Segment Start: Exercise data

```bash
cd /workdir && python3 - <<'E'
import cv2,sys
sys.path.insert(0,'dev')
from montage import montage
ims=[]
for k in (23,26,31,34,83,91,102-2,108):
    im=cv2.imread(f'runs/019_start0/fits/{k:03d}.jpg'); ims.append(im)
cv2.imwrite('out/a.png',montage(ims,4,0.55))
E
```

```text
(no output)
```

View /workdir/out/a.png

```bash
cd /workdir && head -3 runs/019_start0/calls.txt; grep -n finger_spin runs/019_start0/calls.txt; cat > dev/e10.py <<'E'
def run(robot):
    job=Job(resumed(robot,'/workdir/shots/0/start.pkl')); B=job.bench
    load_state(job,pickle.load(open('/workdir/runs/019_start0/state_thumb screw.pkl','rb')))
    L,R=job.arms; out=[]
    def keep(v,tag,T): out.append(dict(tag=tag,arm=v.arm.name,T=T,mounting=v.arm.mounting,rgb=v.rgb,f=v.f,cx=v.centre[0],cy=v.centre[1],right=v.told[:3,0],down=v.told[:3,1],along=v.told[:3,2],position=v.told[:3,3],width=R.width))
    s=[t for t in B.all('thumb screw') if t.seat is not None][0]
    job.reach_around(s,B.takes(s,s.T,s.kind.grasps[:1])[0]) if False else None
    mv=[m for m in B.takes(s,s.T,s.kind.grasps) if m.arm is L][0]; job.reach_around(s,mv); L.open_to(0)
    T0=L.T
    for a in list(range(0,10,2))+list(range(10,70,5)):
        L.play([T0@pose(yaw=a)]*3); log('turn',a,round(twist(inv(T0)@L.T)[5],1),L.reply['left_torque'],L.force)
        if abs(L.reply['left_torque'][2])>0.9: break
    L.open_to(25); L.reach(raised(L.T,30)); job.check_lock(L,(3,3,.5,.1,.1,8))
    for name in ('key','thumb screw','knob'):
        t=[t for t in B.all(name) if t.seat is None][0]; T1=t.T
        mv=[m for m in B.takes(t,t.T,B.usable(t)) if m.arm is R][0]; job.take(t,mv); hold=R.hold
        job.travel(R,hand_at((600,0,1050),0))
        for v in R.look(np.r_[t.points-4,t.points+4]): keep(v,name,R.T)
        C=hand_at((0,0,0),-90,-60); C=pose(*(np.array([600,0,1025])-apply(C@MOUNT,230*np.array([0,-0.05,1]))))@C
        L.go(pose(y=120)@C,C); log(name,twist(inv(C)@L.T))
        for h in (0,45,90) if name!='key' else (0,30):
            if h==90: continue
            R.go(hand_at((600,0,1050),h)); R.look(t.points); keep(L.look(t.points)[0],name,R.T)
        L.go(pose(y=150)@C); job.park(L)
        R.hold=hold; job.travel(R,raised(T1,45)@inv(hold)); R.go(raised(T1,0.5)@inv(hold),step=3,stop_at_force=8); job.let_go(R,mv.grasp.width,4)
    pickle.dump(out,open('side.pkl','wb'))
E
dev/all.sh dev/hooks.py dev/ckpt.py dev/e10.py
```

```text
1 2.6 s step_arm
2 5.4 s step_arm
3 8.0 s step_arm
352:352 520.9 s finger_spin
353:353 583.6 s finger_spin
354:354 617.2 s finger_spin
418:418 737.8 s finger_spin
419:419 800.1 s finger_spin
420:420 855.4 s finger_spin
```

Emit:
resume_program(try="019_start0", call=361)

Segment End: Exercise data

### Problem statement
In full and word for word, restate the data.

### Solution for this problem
```bash
cd /workdir && python3 - <<'E'
import cv2,sys
sys.path.insert(0,'dev')
from montage import montage
ims=[]
for k in (23,26,31,34,83,91,102-2,108):
    im=cv2.imread(f'runs/019_start0/fits/{k:03d}.jpg'); ims.append(im)
cv2.imwrite('out/a.png',montage(ims,4,0.55))
E
```

```text
(no output)
```

View /workdir/out/a.png

```bash
cd /workdir && head -3 runs/019_start0/calls.txt; grep -n finger_spin runs/019_start0/calls.txt; cat > dev/e10.py <<'E'
def run(robot):
    job=Job(resumed(robot,'/workdir/shots/0/start.pkl')); B=job.bench
    load_state(job,pickle.load(open('/workdir/runs/019_start0/state_thumb screw.pkl','rb')))
    L,R=job.arms; out=[]
    def keep(v,tag,T): out.append(dict(tag=tag,arm=v.arm.name,T=T,mounting=v.arm.mounting,rgb=v.rgb,f=v.f,cx=v.centre[0],cy=v.centre[1],right=v.told[:3,0],down=v.told[:3,1],along=v.told[:3,2],position=v.told[:3,3],width=R.width))
    s=[t for t in B.all('thumb screw') if t.seat is not None][0]
    job.reach_around(s,B.takes(s,s.T,s.kind.grasps[:1])[0]) if False else None
    mv=[m for m in B.takes(s,s.T,s.kind.grasps) if m.arm is L][0]; job.reach_around(s,mv); L.open_to(0)
    T0=L.T
    for a in list(range(0,10,2))+list(range(10,70,5)):
        L.play([T0@pose(yaw=a)]*3); log('turn',a,round(twist(inv(T0)@L.T)[5],1),L.reply['left_torque'],L.force)
        if abs(L.reply['left_torque'][2])>0.9: break
    L.open_to(25); L.reach(raised(L.T,30)); job.check_lock(L,(3,3,.5,.1,.1,8))
    for name in ('key','thumb screw','knob'):
        t=[t for t in B.all(name) if t.seat is None][0]; T1=t.T
        mv=[m for m in B.takes(t,t.T,B.usable(t)) if m.arm is R][0]; job.take(t,mv); hold=R.hold
        job.travel(R,hand_at((600,0,1050),0))
        for v in R.look(np.r_[t.points-4,t.points+4]): keep(v,name,R.T)
        C=hand_at((0,0,0),-90,-60); C=pose(*(np.array([600,0,1025])-apply(C@MOUNT,230*np.array([0,-0.05,1]))))@C
        L.go(pose(y=120)@C,C); log(name,twist(inv(C)@L.T))
        for h in (0,45,90) if name!='key' else (0,30):
            if h==90: continue
            R.go(hand_at((600,0,1050),h)); R.look(t.points); keep(L.look(t.points)[0],name,R.T)
        L.go(pose(y=150)@C); job.park(L)
        R.hold=hold; job.travel(R,raised(T1,45)@inv(hold)); R.go(raised(T1,0.5)@inv(hold),step=3,stop_at_force=8); job.let_go(R,mv.grasp.width,4)
    pickle.dump(out,open('side.pkl','wb'))
E
dev/all.sh dev/hooks.py dev/ckpt.py dev/e10.py
```

```text
1 2.6 s step_arm
2 5.4 s step_arm
3 8.0 s step_arm
352:352 520.9 s finger_spin
353:353 583.6 s finger_spin
354:354 617.2 s finger_spin
418:418 737.8 s finger_spin
419:419 800.1 s finger_spin
420:420 855.4 s finger_spin
```

Emit:
resume_program(try="019_start0", call=361)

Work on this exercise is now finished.